There is no analytical way of calculating the moments of polynomial features, as this depends on the distribution of the data.
[8]:
x = torch.normal(0, torch.ones(100, 2))
order = 2
layer = PolynomialExpansion(x.size(-1), order)
print(layer.means, layer.stds, sep="\n")
Parameter containing:
tensor([0., 0., 0., 0., 0.])
Parameter containing:
tensor([1., 1., 1., 1., 1.])
[9]:
print(x.mean(dim=0), layer(x).mean(dim=0))
tensor([-0.1325, 0.0635]) tensor([-0.1325, 0.0635, 0.8942, -0.0248, 0.9705])
[10]:
layer.update_standardization(x, reset=True)

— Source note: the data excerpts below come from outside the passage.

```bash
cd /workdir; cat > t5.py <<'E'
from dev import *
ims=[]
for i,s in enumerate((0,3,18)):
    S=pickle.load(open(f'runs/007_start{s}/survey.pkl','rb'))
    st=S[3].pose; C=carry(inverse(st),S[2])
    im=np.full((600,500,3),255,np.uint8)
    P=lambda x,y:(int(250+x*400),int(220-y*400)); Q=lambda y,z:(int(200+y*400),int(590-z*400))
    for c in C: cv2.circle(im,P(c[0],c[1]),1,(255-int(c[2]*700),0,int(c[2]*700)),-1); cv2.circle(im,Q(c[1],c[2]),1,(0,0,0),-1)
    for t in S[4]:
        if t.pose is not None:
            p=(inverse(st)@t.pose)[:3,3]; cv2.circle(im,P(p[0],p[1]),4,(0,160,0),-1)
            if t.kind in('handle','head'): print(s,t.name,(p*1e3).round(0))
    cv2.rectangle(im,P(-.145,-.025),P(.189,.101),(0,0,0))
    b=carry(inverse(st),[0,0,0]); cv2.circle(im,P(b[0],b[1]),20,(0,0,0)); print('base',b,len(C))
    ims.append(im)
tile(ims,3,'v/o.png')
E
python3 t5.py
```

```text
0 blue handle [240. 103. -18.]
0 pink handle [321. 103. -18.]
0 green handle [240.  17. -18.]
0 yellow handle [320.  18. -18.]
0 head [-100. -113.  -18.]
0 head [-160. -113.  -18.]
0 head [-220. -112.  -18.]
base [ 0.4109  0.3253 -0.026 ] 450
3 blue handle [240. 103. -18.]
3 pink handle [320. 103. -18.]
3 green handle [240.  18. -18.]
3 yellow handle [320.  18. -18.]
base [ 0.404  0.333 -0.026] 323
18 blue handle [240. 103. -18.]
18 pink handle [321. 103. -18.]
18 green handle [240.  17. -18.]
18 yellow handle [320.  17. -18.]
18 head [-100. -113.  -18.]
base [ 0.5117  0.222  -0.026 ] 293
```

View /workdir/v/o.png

print(layer.means, layer.stds, sep="\n")
Parameter containing:
tensor([-0.1325, 0.0635, 0.8942, -0.0248, 0.9705])
Parameter containing:
tensor([0.9363, 0.9831, 1.4429, 0.7592, 1.8849])
This standardization can also be done by batch in case of large datasets:
[11]:
layer.update_standardization(x[:50], reset=True)
print(layer.means, layer.stds, "", sep="\n")
layer.update_standardization(x[50:])
print(layer.means, layer.stds, sep="\n")
Parameter containing:
tensor([-0.1833, 0.0645, 1.0221, -0.0162, 0.7427])
Parameter containing:
tensor([0.9942, 0.8594, 1.8087, 0.7058, 1.1887])
Parameter containing:
tensor([-0.1325, 0.0635, 0.8942, -0.0248, 0.9705])
Parameter containing:
tensor([0.9363, 0.9831, 1.4429, 0.7592, 1.8849])
Note that there is a convenience method of PolynomialNetwork also called update_standardization.